Great, it works well when I use AV_PIX_FMT_BGR24 for push and use filter.getPixelFormat() for record method. Thanks a lot.

BTW, do you know which videocodec support which pixel format? is there any document I can refer to?

I'm using videoCodec AV_CODEC_ID_H264 when i initialize an recorder and using pixel format AV_PIX_FMT_BGR24 when pushing in a frame. I understand the pixel format AV_PIX_FMT_BGR24 is because of the image format i'm trying to load, but actually I don't understand
which videocodec is the best choice, actually I choose AV_CODEC_ID_H264 just because of it's frequently used in code examples. Can you help help me understand this?

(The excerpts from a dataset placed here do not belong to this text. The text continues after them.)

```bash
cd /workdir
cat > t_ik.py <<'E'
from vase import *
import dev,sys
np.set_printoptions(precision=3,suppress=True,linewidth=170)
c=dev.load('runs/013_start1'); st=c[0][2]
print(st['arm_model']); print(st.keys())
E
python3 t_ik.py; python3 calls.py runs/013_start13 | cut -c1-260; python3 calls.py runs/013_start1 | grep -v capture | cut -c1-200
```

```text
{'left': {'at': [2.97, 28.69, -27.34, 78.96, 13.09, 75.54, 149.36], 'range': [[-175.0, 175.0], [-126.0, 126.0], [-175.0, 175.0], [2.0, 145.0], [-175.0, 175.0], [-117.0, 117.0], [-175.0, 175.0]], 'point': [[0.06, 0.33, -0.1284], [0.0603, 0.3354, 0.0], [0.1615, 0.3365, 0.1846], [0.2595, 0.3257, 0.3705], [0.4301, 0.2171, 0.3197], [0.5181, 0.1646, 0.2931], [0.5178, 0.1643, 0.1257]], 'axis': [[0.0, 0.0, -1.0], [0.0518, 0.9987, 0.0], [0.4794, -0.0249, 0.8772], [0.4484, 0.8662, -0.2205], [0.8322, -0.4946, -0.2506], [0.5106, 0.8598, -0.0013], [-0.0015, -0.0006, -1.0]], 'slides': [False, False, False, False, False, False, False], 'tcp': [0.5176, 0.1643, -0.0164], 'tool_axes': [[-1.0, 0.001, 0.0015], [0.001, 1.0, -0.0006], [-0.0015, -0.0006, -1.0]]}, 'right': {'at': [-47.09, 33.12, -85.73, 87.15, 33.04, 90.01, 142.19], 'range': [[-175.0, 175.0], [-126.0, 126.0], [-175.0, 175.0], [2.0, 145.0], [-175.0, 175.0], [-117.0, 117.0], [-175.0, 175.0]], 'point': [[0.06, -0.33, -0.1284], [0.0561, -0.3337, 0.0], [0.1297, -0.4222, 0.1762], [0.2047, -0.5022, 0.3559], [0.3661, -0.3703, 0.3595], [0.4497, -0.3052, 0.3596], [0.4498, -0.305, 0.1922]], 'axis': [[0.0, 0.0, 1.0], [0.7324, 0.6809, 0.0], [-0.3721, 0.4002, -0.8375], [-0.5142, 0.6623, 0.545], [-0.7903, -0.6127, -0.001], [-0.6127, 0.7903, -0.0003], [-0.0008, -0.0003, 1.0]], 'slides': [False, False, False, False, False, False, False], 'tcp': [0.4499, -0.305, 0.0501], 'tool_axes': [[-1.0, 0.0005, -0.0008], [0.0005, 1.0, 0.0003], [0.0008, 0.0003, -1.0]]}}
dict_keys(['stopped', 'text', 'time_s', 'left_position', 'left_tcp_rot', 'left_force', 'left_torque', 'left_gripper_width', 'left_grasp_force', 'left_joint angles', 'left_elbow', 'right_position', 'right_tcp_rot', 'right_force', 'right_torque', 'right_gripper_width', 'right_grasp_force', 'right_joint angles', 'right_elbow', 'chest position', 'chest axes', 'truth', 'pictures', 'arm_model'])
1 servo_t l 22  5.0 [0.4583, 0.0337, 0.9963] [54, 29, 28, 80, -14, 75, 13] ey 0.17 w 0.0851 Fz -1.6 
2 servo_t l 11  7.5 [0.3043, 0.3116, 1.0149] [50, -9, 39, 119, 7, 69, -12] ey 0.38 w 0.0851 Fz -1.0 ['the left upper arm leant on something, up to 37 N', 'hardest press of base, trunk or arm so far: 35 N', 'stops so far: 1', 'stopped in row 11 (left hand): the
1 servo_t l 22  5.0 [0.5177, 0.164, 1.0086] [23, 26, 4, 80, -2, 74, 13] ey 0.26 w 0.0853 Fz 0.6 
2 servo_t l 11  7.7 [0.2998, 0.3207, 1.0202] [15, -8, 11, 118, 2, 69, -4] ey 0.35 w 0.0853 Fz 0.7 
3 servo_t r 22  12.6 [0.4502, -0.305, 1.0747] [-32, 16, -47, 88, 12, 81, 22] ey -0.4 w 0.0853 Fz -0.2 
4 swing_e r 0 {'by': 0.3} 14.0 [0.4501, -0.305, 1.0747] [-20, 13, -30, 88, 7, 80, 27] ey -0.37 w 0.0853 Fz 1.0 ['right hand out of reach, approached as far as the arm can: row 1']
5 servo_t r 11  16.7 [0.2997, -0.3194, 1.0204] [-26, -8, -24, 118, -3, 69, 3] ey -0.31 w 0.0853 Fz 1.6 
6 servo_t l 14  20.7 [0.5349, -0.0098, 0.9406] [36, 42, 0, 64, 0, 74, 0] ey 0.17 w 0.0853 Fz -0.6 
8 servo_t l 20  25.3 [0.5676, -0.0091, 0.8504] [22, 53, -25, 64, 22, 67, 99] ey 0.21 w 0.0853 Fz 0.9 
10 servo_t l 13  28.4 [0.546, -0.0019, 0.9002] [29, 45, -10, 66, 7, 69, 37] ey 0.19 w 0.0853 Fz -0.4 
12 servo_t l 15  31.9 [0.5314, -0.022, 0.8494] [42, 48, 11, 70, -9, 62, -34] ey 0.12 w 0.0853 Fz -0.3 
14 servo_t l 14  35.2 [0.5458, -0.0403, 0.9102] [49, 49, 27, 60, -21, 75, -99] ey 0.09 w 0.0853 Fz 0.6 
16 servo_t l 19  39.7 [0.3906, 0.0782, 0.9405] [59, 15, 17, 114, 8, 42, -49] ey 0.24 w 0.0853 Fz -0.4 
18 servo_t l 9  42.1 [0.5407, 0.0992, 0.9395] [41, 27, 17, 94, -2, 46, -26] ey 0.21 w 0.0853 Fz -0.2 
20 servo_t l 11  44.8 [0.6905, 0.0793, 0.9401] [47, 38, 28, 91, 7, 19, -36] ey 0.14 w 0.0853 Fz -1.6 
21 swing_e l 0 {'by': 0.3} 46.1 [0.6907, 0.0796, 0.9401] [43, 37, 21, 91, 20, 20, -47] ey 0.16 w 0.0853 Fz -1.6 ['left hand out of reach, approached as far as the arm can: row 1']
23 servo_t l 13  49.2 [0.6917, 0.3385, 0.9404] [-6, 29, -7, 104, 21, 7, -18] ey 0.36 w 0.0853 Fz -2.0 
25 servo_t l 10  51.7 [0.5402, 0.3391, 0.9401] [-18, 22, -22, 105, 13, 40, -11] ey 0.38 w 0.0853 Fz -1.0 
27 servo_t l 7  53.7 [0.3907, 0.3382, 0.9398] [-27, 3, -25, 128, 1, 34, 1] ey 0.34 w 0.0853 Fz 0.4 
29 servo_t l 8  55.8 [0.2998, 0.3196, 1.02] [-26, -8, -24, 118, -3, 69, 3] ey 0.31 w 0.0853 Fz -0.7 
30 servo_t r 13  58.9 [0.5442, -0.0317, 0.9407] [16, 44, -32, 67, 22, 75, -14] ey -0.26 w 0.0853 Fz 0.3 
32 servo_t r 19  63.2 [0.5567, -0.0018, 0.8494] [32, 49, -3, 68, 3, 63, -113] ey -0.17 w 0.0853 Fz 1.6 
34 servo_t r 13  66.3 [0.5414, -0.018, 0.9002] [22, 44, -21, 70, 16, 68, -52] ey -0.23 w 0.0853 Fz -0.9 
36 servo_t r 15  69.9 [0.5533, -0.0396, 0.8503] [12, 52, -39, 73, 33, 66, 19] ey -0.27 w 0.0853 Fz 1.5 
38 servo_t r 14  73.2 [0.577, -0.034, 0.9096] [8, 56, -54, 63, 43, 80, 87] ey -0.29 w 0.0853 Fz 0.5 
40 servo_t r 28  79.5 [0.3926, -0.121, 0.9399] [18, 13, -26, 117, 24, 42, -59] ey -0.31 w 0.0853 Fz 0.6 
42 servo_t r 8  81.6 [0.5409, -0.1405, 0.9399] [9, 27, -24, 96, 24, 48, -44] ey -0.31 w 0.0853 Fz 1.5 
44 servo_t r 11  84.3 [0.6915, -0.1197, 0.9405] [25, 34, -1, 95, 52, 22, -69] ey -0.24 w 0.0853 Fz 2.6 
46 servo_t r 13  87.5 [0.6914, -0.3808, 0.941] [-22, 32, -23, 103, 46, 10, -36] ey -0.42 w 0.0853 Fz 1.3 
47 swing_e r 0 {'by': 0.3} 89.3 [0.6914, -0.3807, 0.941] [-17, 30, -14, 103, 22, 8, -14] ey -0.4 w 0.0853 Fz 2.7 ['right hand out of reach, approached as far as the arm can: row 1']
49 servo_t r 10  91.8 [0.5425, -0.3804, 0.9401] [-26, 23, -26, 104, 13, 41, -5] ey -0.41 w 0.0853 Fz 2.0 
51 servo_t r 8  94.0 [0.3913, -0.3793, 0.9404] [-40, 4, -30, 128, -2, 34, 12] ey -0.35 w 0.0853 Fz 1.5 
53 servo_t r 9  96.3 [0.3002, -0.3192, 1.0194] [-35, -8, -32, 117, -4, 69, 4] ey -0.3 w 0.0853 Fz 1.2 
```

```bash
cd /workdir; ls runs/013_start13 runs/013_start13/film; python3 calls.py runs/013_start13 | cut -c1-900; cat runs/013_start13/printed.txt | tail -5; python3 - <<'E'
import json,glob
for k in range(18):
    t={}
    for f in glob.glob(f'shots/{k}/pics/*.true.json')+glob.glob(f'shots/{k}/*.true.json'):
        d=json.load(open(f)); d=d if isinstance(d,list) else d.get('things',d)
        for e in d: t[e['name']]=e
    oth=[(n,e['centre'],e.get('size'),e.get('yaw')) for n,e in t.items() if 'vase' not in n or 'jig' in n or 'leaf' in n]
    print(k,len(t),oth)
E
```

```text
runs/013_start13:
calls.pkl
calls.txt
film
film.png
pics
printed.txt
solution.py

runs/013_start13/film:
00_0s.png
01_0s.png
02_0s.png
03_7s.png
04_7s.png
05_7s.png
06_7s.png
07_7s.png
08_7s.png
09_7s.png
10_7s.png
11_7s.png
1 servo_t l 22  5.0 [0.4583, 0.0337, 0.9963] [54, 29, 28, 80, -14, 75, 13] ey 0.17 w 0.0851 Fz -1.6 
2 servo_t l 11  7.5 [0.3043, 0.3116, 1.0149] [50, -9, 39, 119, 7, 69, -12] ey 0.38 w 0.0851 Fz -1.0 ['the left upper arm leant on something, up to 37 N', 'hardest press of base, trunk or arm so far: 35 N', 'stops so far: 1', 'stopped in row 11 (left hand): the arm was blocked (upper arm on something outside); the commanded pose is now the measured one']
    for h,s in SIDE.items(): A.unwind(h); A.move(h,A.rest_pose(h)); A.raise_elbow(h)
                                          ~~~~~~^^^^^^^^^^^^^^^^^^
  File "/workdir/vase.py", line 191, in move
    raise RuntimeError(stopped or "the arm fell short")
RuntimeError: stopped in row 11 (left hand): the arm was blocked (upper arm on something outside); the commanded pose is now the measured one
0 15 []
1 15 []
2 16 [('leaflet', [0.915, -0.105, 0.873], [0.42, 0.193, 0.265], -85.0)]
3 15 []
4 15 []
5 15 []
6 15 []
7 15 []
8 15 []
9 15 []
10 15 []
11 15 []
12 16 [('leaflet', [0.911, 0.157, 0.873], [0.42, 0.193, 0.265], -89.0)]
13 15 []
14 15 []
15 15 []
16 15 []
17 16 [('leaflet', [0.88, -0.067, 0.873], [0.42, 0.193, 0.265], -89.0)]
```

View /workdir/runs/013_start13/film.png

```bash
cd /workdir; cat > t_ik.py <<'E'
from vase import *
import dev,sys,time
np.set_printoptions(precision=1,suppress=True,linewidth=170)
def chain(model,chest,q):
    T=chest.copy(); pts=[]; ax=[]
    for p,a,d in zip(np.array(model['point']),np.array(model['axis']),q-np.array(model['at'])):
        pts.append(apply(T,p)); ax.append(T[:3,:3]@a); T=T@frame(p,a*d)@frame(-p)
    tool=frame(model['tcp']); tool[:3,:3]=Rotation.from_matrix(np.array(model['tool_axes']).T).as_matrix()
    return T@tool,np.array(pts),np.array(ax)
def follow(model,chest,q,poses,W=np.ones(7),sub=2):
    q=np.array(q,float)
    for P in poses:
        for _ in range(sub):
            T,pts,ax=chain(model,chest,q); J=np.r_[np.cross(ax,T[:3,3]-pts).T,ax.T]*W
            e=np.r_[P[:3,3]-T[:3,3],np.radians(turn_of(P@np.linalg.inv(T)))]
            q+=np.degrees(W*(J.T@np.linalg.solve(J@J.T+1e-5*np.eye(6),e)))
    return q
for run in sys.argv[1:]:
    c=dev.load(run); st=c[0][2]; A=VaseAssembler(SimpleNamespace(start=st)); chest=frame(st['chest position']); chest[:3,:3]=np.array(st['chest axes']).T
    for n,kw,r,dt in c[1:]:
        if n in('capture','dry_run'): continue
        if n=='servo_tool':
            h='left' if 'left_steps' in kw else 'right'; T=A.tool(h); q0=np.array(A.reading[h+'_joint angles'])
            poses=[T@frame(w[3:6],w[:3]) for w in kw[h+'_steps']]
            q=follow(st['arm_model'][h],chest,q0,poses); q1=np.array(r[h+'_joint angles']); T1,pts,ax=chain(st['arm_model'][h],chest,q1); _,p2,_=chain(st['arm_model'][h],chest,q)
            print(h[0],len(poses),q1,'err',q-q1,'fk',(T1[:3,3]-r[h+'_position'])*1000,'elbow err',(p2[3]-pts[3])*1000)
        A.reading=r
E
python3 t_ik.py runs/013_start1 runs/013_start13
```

FFmpegFrameRecorder recorder = new FFmpegFrameRecorder(outPath, width, height); // set encoding recorder.setVideoCodec(avcodec.AV_CODEC_ID_H264);

zhangxueyii avatar May 14 '21 04:05 zhangxueyii

For detailed information specific to FFmpeg, I would recommend asking upstream about that: https://ffmpeg.org/contact.html

saudet avatar May 14 '21 04:05 saudet

@saudet Great thanks for your help.

zhangxueyii avatar May 14 '21 07:05 zhangxueyii

In any case, we only need to specify the pixel format of the input. The filters and encoders convert the frames internally to whatever they need.